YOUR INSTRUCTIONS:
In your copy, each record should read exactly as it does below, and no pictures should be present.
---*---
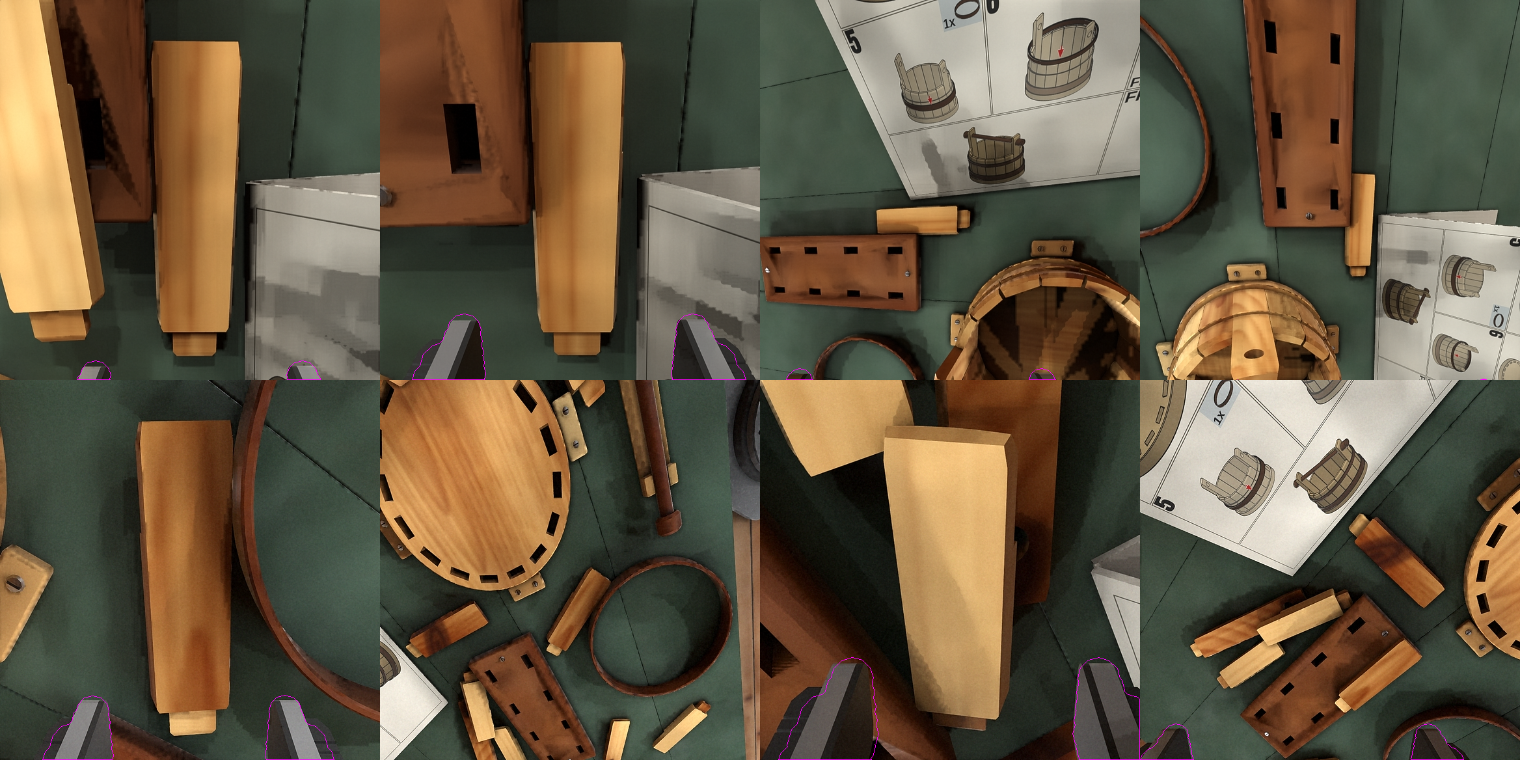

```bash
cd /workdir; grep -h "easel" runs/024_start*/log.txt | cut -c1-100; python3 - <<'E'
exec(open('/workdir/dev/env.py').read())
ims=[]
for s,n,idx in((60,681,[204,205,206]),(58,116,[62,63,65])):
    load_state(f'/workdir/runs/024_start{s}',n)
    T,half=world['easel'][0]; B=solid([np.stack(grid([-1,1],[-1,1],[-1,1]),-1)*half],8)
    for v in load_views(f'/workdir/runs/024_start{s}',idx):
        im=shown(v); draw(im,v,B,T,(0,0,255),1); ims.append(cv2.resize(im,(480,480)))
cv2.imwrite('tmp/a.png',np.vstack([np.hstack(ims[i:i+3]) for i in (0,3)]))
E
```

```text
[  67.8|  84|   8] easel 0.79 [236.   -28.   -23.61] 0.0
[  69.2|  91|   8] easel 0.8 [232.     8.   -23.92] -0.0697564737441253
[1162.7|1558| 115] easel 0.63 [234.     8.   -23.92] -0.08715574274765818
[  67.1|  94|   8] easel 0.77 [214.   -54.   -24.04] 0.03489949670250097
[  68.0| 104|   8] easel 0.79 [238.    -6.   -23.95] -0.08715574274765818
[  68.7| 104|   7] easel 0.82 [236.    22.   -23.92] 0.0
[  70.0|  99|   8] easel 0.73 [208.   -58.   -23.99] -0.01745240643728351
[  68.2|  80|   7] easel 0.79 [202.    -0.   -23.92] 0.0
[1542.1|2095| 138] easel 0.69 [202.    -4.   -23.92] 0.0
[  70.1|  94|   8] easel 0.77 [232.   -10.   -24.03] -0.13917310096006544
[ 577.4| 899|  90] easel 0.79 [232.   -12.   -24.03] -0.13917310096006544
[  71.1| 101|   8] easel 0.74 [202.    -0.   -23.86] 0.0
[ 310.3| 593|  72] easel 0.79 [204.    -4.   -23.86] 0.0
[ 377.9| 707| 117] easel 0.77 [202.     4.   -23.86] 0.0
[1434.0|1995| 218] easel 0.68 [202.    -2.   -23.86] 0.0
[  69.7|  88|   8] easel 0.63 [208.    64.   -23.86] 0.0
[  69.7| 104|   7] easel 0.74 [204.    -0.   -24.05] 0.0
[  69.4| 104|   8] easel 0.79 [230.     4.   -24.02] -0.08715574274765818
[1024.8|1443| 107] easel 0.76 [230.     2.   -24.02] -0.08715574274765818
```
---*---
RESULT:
```bash
cd /workdir; grep -h "easel" runs/024_start*/log.txt | cut -c1-100; python3 - <<'E'
exec(open('/workdir/dev/env.py').read())
ims=[]
for s,n,idx in((60,681,[204,205,206]),(58,116,[62,63,65])):
    load_state(f'/workdir/runs/024_start{s}',n)
    T,half=world['easel'][0]; B=solid([np.stack(grid([-1,1],[-1,1],[-1,1]),-1)*half],8)
    for v in load_views(f'/workdir/runs/024_start{s}',idx):
        im=shown(v); draw(im,v,B,T,(0,0,255),1); ims.append(cv2.resize(im,(480,480)))
cv2.imwrite('tmp/a.png',np.vstack([np.hstack(ims[i:i+3]) for i in (0,3)]))
E
```

```text
[  67.8|  84|   8] easel 0.79 [236.   -28.   -23.61] 0.0
[  69.2|  91|   8] easel 0.8 [232.     8.   -23.92] -0.0697564737441253
[1162.7|1558| 115] easel 0.63 [234.     8.   -23.92] -0.08715574274765818
[  67.1|  94|   8] easel 0.77 [214.   -54.   -24.04] 0.03489949670250097
[  68.0| 104|   8] easel 0.79 [238.    -6.   -23.95] -0.08715574274765818
[  68.7| 104|   7] easel 0.82 [236.    22.   -23.92] 0.0
[  70.0|  99|   8] easel 0.73 [208.   -58.   -23.99] -0.01745240643728351
[  68.2|  80|   7] easel 0.79 [202.    -0.   -23.92] 0.0
[1542.1|2095| 138] easel 0.69 [202.    -4.   -23.92] 0.0
[  70.1|  94|   8] easel 0.77 [232.   -10.   -24.03] -0.13917310096006544
[ 577.4| 899|  90] easel 0.79 [232.   -12.   -24.03] -0.13917310096006544
[  71.1| 101|   8] easel 0.74 [202.    -0.   -23.86] 0.0
[ 310.3| 593|  72] easel 0.79 [204.    -4.   -23.86] 0.0
[ 377.9| 707| 117] easel 0.77 [202.     4.   -23.86] 0.0
[1434.0|1995| 218] easel 0.68 [202.    -2.   -23.86] 0.0
[  69.7|  88|   8] easel 0.63 [208.    64.   -23.86] 0.0
[  69.7| 104|   7] easel 0.74 [204.    -0.   -24.05] 0.0
[  69.4| 104|   8] easel 0.79 [230.     4.   -24.02] -0.08715574274765818
[1024.8|1443| 107] easel 0.76 [230.     2.   -24.02] -0.08715574274765818
```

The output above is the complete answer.